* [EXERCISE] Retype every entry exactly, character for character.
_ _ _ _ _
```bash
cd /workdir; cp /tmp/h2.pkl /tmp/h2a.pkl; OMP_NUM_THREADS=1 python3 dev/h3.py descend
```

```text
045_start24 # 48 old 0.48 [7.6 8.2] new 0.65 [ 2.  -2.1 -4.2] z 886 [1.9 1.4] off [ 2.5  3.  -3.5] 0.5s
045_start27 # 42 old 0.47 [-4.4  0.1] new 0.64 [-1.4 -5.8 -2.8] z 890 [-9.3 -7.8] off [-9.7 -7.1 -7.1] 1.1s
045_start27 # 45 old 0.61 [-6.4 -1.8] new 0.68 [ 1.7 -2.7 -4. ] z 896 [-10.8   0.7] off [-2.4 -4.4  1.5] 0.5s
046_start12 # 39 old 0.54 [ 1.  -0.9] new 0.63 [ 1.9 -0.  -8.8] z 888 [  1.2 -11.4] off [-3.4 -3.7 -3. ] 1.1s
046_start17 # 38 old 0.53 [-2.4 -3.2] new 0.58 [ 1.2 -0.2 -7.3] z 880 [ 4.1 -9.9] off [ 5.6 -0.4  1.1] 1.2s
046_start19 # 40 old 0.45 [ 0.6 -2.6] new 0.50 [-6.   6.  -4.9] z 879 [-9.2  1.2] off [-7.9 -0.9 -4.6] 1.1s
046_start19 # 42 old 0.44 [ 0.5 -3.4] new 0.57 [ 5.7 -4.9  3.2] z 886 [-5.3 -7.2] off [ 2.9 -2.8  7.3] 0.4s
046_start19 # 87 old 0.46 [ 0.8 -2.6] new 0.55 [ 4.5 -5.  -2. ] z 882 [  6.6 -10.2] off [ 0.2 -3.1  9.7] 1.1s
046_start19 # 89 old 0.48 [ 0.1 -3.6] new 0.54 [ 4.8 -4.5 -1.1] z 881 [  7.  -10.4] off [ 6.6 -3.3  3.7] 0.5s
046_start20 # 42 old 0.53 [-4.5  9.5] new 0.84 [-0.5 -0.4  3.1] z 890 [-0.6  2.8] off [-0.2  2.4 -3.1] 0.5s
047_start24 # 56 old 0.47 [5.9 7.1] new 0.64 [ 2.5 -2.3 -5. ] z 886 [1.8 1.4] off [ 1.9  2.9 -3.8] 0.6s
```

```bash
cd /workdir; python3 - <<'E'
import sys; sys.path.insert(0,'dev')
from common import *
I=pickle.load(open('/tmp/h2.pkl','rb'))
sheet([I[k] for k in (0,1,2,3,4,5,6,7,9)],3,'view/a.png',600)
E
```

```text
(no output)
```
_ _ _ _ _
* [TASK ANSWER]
```bash
cd /workdir; cp /tmp/h2.pkl /tmp/h2a.pkl; OMP_NUM_THREADS=1 python3 dev/h3.py descend
```

```text
045_start24 # 48 old 0.48 [7.6 8.2] new 0.65 [ 2.  -2.1 -4.2] z 886 [1.9 1.4] off [ 2.5  3.  -3.5] 0.5s
045_start27 # 42 old 0.47 [-4.4  0.1] new 0.64 [-1.4 -5.8 -2.8] z 890 [-9.3 -7.8] off [-9.7 -7.1 -7.1] 1.1s
045_start27 # 45 old 0.61 [-6.4 -1.8] new 0.68 [ 1.7 -2.7 -4. ] z 896 [-10.8   0.7] off [-2.4 -4.4  1.5] 0.5s
046_start12 # 39 old 0.54 [ 1.  -0.9] new 0.63 [ 1.9 -0.  -8.8] z 888 [  1.2 -11.4] off [-3.4 -3.7 -3. ] 1.1s
046_start17 # 38 old 0.53 [-2.4 -3.2] new 0.58 [ 1.2 -0.2 -7.3] z 880 [ 4.1 -9.9] off [ 5.6 -0.4  1.1] 1.2s
046_start19 # 40 old 0.45 [ 0.6 -2.6] new 0.50 [-6.   6.  -4.9] z 879 [-9.2  1.2] off [-7.9 -0.9 -4.6] 1.1s
046_start19 # 42 old 0.44 [ 0.5 -3.4] new 0.57 [ 5.7 -4.9  3.2] z 886 [-5.3 -7.2] off [ 2.9 -2.8  7.3] 0.4s
046_start19 # 87 old 0.46 [ 0.8 -2.6] new 0.55 [ 4.5 -5.  -2. ] z 882 [  6.6 -10.2] off [ 0.2 -3.1  9.7] 1.1s
046_start19 # 89 old 0.48 [ 0.1 -3.6] new 0.54 [ 4.8 -4.5 -1.1] z 881 [  7.  -10.4] off [ 6.6 -3.3  3.7] 0.5s
046_start20 # 42 old 0.53 [-4.5  9.5] new 0.84 [-0.5 -0.4  3.1] z 890 [-0.6  2.8] off [-0.2  2.4 -3.1] 0.5s
047_start24 # 56 old 0.47 [5.9 7.1] new 0.64 [ 2.5 -2.3 -5. ] z 886 [1.8 1.4] off [ 1.9  2.9 -3.8] 0.6s
```

```bash
cd /workdir; python3 - <<'E'
import sys; sys.path.insert(0,'dev')
from common import *
I=pickle.load(open('/tmp/h2.pkl','rb'))
sheet([I[k] for k in (0,1,2,3,4,5,6,7,9)],3,'view/a.png',600)
E
```

```text
(no output)
```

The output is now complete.